Tyler Durden's picture

Brown Brothers FX Commentary: Fade Tightening Expectations

Marc Chandler, head of currency strategy at Brown Brothers, shares Zero Hedge's healthy dose of skepticism over two things: the pace of tightening in Europe, which the market is now taking for granted (the EURUSD hit 1.4315 earlier following rumors of Petrodollars now being recycled by purchasing European currency, not dollars: deja vu 2005 anyone?), and Fed tightening following a purported QE2 end. Summarizing: "our argument is two-fold. First, in Europe, we suspect the market is ahead of itself on the likely pace of ECB tightening. The market appears ripe for buy (the euro) on the “rumor” of an ECB rate hike and sells on the fact type of action. Second, similarly, the market appears too aggressive in pricing in Fed tightening after QEII is finished.
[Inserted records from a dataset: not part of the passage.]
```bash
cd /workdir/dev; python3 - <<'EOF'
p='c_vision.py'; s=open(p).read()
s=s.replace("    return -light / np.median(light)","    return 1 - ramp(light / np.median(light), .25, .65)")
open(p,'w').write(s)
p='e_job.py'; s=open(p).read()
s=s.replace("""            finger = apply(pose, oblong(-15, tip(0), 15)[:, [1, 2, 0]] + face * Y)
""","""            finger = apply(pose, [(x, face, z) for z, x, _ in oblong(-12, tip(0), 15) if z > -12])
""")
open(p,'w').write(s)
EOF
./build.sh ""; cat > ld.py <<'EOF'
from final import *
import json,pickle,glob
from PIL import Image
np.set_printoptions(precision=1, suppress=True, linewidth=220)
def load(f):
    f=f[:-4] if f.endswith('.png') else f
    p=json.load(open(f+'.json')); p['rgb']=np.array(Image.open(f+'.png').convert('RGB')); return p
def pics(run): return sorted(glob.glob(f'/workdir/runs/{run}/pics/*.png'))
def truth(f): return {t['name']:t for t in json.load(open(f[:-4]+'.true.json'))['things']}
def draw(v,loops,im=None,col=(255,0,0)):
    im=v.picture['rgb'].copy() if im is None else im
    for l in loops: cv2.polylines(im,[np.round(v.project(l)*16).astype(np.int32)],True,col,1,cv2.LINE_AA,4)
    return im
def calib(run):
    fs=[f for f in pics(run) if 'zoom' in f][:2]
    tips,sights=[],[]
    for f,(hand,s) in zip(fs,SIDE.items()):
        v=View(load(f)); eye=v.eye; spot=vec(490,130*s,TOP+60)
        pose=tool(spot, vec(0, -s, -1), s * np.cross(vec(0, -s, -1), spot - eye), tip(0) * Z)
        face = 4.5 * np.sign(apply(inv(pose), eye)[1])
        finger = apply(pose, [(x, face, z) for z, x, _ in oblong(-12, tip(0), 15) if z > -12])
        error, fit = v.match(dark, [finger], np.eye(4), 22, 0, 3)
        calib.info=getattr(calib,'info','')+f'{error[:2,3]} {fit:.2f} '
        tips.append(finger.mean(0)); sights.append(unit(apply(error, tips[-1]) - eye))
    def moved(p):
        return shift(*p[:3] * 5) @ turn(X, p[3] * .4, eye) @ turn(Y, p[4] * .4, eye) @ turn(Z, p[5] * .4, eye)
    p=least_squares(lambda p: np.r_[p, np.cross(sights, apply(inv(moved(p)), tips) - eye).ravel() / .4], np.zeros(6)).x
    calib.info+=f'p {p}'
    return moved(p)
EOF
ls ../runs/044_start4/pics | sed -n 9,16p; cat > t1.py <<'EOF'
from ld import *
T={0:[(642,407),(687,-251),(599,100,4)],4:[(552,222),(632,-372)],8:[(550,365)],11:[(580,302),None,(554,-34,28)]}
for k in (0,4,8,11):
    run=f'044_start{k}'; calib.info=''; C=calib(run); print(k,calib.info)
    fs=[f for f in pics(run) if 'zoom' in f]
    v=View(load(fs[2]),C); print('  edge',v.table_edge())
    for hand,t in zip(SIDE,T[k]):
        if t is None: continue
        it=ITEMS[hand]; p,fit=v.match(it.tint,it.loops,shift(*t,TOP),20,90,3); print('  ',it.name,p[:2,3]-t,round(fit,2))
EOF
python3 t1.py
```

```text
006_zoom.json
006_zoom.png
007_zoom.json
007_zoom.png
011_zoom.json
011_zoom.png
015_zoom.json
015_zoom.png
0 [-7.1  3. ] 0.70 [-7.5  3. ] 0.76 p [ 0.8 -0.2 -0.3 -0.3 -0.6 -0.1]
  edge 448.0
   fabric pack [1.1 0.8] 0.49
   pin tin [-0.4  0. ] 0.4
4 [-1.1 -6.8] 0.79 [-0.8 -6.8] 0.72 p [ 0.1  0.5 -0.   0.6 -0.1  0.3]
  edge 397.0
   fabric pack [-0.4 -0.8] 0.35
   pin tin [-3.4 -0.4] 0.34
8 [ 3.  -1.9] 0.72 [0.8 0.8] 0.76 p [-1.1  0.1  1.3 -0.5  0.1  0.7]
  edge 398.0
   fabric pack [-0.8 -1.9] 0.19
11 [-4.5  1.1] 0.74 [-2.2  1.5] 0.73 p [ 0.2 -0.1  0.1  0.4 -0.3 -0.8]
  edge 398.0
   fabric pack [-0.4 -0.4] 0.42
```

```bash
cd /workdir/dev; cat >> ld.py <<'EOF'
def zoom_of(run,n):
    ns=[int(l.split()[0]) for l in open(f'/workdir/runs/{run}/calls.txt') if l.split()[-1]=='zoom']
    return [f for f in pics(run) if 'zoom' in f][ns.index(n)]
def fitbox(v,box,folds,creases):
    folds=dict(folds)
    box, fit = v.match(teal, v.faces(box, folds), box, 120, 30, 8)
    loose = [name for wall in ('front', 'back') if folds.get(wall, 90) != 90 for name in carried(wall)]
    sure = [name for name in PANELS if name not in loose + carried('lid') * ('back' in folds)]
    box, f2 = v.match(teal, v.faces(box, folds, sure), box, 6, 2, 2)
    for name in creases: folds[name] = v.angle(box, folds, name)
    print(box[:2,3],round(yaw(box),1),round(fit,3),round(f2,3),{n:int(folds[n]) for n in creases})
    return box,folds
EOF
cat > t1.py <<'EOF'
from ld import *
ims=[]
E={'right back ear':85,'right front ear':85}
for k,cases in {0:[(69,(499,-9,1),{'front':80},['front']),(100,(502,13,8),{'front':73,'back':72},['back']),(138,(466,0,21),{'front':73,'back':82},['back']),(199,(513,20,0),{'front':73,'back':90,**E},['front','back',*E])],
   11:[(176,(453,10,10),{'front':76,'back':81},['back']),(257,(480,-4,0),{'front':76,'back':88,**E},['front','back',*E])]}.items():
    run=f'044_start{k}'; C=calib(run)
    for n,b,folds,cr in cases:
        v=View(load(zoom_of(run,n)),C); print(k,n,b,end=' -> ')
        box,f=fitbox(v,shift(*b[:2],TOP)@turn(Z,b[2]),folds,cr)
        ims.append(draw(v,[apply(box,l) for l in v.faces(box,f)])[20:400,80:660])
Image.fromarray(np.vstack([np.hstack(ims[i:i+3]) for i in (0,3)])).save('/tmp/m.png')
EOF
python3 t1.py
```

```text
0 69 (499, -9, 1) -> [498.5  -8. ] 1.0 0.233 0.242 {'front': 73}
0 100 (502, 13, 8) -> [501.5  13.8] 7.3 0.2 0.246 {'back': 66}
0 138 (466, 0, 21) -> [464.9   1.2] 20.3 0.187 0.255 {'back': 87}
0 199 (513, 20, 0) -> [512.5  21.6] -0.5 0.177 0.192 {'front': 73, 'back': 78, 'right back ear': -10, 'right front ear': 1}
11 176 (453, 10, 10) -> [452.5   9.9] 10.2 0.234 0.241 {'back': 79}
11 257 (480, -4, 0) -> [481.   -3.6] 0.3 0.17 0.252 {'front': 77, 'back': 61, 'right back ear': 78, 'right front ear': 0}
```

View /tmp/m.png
The pendulum of market sentiment has swung too hard and we expect it to adjust in the weeks ahead." The problem is how to trade this: if the market is expecting too much tightening in both the EUR and USD, shouldn't the two offset? Then again, with the Yen carry trade now being put on en masse by everyone in the aftermath of the reserve-repo carry end, what happens with the two currencies may be quite irrelevant as everyone rushes to short the Yen. That said, there appears to be further EUR upside before the strong Europe trade finally fizzles: "Prudent investors should also consider what is potentially on the euro’s upside. An initial barrier is seen in the $1.4280-$1.4300 area. A break could signal another 1-2% euro rise to the $1.4450 and possibly $1.4600. To be sure, we suspect further euro appreciation in the face of tightening of monetary and fiscal policies will exacerbate the pressure in the periphery and act as further headwinds to European growth."